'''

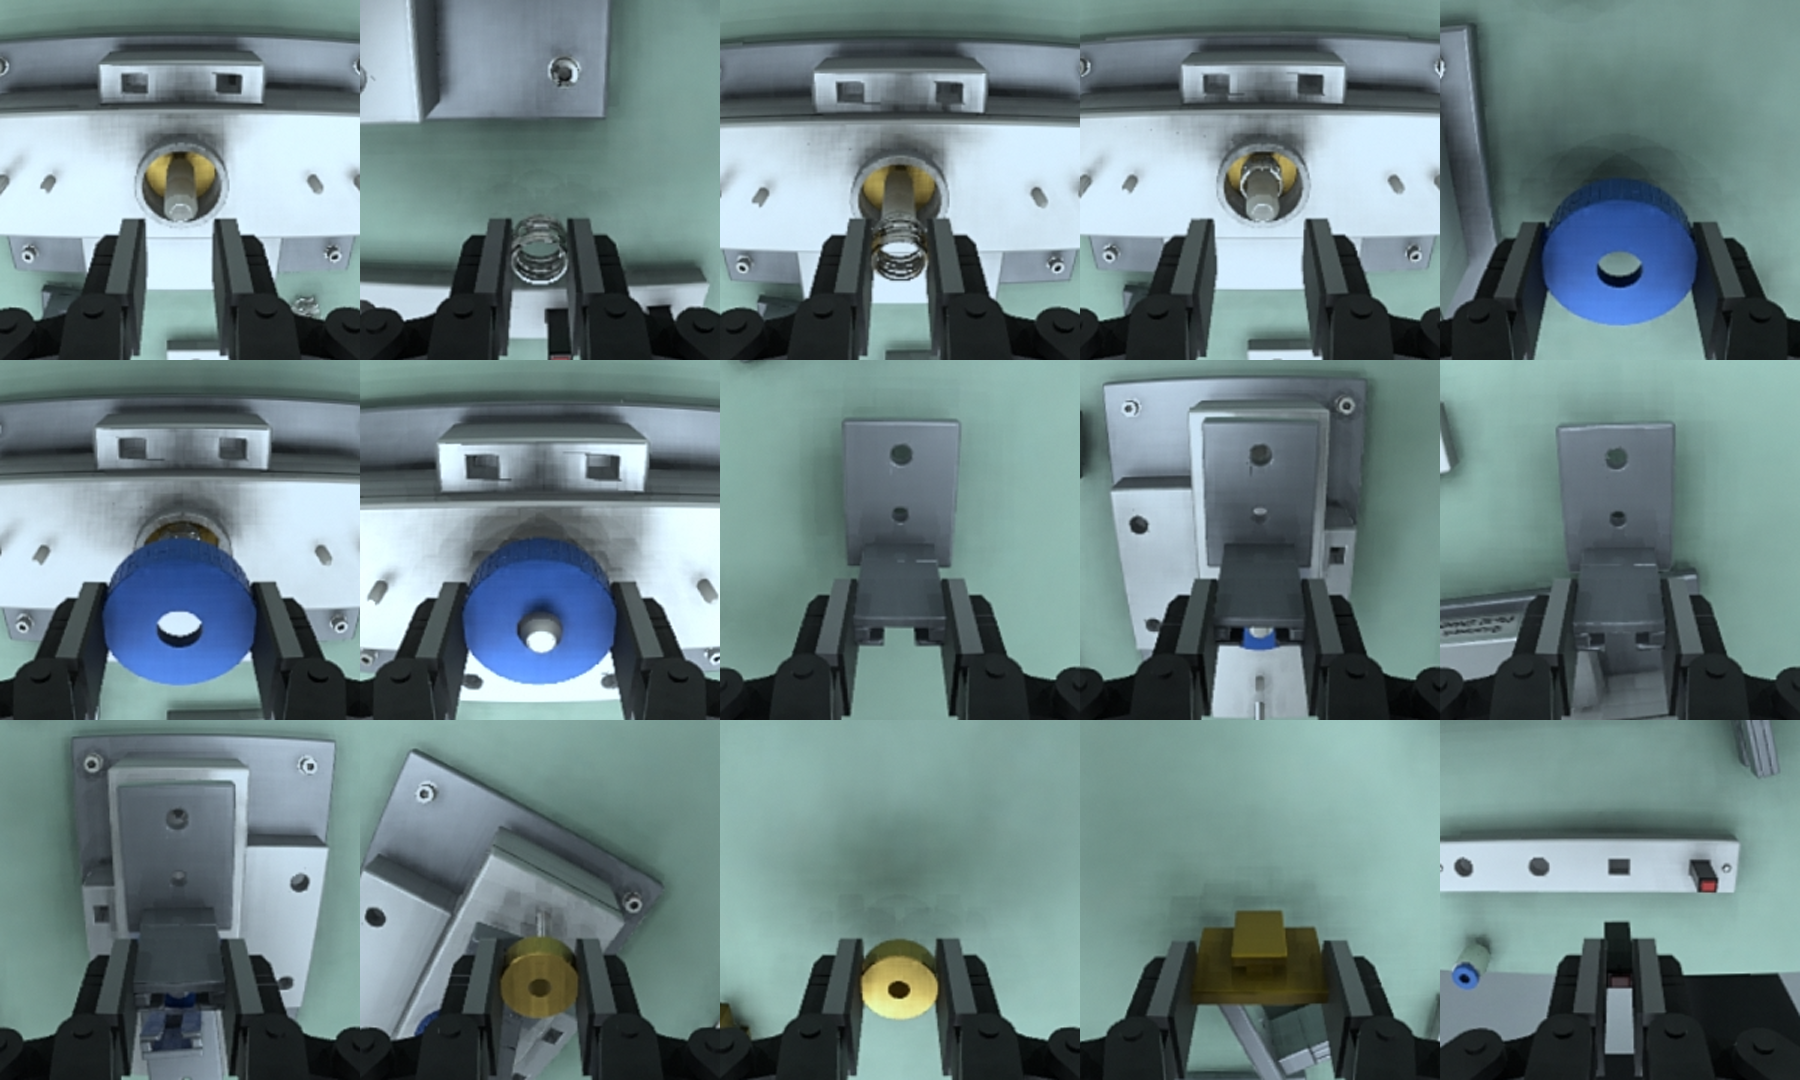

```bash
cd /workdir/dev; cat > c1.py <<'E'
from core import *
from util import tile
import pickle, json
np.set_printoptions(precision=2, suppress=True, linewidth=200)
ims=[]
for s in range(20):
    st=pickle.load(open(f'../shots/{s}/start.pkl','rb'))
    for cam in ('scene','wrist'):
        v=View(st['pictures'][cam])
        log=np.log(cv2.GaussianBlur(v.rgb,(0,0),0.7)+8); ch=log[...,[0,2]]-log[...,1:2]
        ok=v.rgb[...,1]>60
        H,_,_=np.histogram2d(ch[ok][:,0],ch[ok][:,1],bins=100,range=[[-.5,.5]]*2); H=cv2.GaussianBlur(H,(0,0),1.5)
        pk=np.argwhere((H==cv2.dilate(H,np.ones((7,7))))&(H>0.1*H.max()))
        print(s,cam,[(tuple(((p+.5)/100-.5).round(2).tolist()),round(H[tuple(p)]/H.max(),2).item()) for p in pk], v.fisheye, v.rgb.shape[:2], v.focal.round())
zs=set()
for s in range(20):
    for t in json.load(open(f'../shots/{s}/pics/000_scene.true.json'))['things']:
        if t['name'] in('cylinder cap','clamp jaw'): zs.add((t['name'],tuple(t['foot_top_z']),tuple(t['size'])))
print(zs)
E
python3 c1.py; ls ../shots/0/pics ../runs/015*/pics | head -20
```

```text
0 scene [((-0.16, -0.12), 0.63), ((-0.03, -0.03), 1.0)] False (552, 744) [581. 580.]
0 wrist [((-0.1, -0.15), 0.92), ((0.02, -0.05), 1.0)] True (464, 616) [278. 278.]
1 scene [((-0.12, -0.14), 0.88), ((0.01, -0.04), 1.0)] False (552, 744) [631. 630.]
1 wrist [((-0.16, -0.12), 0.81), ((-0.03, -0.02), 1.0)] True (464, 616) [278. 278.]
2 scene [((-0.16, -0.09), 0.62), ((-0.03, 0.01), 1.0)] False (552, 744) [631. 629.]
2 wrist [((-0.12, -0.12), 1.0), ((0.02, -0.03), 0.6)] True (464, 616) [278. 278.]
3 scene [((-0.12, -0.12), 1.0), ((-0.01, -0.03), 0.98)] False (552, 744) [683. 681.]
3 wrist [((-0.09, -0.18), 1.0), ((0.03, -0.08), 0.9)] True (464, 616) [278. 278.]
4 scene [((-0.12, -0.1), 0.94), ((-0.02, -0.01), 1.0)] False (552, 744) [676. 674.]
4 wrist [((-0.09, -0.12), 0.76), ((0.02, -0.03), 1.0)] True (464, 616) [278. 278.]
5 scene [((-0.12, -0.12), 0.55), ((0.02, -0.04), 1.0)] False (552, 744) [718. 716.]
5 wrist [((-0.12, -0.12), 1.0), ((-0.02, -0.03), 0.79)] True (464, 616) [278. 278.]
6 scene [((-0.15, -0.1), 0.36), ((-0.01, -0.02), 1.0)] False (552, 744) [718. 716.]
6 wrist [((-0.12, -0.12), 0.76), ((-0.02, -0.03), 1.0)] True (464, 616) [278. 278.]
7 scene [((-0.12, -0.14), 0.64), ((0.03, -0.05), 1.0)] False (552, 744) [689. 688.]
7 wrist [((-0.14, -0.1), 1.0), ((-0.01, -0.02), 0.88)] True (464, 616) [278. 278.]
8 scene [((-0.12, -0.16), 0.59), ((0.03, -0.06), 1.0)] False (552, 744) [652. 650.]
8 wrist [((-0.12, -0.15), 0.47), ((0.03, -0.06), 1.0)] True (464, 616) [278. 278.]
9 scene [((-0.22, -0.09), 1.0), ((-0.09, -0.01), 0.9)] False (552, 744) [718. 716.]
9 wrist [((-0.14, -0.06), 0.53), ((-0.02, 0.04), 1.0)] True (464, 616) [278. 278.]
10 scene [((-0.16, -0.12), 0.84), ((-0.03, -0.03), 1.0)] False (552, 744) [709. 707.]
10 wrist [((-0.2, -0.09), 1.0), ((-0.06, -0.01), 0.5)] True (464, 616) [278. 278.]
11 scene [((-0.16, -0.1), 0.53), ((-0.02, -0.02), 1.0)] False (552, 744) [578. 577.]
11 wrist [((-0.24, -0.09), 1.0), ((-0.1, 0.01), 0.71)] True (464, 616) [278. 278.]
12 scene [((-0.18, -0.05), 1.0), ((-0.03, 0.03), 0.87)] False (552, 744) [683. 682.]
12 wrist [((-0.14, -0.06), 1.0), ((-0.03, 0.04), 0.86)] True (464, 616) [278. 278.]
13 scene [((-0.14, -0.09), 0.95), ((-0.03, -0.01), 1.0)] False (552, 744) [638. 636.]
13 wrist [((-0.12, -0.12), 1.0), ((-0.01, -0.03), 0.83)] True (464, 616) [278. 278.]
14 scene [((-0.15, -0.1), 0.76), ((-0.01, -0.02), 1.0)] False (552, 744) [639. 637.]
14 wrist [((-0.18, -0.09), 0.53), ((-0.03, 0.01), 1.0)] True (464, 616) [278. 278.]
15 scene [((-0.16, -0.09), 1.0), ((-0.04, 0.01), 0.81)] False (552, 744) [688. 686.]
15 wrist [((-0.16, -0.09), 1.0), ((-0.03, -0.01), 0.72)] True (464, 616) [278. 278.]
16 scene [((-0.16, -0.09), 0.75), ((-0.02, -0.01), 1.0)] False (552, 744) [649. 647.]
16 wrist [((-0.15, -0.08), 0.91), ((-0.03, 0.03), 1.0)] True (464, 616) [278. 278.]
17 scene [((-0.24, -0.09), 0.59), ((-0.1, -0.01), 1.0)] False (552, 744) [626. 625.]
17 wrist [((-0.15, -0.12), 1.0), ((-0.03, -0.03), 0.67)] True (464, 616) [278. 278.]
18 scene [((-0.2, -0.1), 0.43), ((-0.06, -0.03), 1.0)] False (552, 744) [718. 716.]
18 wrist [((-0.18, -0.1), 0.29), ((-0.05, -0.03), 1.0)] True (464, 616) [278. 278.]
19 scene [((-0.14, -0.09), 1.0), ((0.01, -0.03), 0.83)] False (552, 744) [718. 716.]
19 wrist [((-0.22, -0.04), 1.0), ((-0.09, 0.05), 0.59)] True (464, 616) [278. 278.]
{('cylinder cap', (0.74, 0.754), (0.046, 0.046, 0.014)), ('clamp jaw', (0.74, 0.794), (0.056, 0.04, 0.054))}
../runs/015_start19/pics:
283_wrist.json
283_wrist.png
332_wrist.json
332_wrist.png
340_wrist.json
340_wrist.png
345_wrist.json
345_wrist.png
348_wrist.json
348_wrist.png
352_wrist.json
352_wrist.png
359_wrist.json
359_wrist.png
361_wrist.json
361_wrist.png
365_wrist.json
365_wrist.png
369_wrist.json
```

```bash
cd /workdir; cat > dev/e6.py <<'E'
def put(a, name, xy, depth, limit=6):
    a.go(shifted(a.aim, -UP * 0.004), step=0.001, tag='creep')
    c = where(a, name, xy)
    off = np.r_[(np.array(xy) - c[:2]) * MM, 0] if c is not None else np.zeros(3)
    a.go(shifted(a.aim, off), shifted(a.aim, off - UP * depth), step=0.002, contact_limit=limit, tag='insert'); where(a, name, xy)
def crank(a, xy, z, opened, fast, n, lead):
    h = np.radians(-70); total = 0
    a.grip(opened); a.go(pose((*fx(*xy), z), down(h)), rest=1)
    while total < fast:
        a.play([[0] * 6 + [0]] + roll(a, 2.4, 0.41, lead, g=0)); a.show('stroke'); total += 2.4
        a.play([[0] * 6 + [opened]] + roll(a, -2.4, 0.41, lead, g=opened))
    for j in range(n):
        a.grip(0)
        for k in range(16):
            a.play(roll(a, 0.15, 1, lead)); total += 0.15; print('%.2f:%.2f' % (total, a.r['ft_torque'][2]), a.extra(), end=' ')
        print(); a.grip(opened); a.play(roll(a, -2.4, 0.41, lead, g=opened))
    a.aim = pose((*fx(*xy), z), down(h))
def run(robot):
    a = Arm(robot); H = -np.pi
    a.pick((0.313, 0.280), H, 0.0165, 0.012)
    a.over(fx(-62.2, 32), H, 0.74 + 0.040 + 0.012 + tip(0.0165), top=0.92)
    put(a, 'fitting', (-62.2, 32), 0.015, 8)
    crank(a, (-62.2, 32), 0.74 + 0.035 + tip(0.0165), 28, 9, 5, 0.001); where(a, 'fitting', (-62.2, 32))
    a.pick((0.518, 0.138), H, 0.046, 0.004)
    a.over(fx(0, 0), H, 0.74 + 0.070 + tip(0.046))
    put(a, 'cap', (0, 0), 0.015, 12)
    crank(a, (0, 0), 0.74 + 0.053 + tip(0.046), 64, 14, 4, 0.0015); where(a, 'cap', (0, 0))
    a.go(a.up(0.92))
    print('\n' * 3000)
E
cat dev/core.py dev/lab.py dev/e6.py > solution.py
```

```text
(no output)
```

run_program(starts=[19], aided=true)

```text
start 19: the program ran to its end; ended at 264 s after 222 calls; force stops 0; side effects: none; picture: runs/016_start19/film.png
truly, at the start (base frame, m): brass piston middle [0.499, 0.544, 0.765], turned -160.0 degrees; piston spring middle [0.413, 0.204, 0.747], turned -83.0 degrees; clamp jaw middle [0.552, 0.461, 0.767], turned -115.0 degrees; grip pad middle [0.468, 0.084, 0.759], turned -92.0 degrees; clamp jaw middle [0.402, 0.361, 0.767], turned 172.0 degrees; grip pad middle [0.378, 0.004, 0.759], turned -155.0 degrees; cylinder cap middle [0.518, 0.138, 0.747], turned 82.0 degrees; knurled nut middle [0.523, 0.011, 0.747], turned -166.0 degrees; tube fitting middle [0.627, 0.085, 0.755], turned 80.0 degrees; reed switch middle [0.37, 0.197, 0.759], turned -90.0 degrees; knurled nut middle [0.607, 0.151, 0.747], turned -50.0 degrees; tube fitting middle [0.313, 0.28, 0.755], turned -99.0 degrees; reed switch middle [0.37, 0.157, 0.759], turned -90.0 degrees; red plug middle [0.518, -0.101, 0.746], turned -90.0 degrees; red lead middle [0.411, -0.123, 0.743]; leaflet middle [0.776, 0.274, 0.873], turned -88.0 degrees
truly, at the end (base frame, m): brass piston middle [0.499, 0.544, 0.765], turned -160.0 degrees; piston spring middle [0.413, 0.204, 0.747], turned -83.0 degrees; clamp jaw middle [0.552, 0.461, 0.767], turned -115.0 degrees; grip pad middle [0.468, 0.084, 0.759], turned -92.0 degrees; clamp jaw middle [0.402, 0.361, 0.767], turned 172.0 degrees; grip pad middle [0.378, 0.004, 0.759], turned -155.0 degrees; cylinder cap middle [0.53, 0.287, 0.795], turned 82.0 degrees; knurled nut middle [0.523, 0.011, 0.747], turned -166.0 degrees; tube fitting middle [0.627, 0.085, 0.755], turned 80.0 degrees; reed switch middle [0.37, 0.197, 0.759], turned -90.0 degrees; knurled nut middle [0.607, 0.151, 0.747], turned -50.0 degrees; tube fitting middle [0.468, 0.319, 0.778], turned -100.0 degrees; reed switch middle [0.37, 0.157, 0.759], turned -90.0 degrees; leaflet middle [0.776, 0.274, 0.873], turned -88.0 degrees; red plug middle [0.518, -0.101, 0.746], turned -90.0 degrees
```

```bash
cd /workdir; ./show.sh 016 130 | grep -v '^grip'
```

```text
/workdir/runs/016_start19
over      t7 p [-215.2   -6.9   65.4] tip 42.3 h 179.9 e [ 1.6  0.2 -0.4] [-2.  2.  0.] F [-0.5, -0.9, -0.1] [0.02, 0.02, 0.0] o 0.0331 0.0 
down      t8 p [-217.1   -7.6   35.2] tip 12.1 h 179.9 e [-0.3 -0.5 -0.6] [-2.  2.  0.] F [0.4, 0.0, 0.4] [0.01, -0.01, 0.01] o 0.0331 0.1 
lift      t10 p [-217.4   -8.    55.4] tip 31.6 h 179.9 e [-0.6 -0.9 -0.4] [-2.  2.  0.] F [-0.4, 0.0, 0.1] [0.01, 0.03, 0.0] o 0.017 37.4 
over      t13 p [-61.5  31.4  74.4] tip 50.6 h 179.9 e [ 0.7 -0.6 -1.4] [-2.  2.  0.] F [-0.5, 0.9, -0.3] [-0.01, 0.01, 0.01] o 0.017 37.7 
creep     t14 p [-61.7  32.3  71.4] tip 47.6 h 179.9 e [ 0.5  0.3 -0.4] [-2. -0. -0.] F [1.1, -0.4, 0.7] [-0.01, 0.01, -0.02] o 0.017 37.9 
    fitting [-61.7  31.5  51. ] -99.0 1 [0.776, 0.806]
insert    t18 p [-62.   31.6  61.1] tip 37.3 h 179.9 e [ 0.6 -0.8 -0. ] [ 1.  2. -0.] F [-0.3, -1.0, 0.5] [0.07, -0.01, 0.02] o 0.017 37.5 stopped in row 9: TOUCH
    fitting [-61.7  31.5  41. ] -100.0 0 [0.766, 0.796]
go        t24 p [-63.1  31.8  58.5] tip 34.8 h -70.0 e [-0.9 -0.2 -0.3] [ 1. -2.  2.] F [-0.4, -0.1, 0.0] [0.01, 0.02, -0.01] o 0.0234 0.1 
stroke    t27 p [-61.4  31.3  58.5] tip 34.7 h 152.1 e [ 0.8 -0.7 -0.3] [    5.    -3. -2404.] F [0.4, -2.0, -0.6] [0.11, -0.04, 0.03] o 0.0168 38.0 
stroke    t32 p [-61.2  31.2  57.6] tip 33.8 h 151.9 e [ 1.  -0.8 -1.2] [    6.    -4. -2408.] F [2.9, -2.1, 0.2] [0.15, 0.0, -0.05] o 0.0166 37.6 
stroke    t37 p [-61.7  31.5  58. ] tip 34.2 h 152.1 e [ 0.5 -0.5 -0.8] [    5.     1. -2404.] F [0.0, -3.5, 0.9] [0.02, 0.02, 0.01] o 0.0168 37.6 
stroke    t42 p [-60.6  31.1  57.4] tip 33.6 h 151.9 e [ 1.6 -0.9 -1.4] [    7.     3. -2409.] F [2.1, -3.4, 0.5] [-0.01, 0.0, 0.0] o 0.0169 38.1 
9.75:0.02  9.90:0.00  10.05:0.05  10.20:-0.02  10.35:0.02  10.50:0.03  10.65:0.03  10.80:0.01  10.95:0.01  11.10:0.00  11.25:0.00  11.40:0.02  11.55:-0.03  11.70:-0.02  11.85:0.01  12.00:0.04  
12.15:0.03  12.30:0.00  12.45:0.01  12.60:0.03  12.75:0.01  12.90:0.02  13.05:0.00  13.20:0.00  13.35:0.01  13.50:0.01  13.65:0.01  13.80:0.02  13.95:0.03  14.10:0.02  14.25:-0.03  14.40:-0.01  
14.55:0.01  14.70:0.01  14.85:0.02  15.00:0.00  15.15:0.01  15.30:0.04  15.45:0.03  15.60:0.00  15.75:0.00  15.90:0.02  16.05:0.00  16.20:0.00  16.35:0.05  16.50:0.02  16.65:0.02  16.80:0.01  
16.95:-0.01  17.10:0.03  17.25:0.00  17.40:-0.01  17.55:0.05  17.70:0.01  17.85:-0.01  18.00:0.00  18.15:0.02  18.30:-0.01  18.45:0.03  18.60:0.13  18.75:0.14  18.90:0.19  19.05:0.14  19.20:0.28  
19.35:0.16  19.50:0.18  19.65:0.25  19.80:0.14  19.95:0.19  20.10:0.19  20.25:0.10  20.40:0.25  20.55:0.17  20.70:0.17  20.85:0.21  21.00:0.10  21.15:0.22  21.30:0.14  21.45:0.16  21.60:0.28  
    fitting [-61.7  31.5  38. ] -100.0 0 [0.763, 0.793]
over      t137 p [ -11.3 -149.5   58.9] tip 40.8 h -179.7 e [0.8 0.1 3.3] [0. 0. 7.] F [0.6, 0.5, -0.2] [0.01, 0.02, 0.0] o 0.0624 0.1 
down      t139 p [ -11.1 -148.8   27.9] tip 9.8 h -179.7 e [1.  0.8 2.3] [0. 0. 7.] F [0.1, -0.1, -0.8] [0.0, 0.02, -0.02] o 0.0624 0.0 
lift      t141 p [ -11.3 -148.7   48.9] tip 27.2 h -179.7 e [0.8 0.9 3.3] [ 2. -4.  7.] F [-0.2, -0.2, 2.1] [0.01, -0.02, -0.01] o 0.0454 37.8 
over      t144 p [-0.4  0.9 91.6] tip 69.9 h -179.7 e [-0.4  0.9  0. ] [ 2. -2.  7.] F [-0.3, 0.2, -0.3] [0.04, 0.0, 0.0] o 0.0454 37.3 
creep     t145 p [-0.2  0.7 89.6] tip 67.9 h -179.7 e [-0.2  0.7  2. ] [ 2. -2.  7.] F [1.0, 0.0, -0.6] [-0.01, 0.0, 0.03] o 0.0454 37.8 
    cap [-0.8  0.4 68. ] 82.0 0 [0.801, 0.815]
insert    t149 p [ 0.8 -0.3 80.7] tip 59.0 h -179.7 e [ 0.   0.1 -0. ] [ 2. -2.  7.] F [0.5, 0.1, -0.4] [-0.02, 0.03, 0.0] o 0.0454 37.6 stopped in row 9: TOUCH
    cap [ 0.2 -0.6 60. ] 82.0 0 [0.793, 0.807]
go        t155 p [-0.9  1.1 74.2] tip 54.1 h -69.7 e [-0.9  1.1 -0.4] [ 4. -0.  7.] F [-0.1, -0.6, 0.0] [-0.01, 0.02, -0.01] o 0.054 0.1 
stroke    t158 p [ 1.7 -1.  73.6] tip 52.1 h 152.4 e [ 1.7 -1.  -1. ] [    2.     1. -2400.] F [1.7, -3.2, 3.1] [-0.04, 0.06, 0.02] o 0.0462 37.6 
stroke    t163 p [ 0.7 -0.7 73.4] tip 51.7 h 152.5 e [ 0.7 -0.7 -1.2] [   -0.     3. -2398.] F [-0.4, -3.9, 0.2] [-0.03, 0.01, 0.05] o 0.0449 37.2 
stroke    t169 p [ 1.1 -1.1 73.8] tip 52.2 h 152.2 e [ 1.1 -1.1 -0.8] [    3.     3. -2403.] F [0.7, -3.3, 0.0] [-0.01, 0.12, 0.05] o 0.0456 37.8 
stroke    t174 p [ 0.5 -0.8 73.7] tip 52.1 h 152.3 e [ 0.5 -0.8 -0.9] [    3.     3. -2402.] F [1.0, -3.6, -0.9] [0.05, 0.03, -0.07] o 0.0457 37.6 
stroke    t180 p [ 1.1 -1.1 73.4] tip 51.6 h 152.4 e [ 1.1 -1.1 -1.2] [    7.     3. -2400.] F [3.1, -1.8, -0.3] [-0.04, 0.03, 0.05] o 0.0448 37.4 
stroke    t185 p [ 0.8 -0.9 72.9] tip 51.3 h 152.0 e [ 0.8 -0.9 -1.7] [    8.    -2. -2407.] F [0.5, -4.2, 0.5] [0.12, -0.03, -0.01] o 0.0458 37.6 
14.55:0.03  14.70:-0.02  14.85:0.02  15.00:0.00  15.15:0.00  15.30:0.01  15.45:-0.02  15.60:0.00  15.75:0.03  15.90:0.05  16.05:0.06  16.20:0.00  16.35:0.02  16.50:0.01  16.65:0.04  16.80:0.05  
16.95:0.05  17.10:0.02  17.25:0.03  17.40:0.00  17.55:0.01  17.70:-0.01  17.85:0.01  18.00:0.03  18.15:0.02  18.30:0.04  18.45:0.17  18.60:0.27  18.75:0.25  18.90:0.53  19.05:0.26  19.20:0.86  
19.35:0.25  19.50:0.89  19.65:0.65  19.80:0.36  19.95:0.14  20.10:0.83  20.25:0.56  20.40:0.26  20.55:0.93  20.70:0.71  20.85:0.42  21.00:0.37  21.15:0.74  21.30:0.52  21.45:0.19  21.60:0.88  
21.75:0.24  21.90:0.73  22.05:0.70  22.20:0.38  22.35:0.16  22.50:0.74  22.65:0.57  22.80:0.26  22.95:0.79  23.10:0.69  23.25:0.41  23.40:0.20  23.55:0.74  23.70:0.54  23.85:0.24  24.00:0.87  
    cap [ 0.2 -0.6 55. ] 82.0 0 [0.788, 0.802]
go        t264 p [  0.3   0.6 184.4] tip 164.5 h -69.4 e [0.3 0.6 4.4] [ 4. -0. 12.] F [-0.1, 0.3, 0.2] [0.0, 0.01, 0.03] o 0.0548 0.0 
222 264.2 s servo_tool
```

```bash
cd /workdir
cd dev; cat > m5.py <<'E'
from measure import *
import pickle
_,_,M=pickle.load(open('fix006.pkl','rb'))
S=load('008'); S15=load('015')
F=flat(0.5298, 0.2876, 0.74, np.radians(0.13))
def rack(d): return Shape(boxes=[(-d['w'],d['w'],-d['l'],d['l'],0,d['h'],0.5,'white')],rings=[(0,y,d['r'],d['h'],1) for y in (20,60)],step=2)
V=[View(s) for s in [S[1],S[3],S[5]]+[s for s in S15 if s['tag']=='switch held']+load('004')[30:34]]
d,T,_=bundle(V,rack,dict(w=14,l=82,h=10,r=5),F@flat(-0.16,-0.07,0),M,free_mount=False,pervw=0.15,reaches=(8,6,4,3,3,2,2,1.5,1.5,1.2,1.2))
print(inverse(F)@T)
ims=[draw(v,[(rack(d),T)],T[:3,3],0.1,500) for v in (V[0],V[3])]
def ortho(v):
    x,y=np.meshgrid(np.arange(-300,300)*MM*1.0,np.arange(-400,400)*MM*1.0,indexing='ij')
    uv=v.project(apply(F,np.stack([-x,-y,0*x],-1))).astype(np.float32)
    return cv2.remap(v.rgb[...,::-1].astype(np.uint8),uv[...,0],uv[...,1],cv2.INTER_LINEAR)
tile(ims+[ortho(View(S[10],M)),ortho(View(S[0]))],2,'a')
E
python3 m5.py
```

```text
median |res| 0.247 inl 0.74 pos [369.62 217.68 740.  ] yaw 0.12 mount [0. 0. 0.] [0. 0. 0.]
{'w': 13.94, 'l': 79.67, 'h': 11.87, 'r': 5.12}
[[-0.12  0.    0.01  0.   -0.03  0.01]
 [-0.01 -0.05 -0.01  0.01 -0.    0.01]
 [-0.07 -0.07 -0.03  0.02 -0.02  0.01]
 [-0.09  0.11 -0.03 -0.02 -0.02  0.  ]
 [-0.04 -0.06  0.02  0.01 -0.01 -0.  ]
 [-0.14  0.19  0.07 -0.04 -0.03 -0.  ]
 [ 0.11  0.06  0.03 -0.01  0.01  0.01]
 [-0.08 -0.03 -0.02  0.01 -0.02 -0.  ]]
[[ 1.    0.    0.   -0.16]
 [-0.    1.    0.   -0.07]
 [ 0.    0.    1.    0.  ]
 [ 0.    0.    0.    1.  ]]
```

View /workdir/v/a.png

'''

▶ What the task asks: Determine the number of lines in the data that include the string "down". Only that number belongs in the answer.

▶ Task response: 4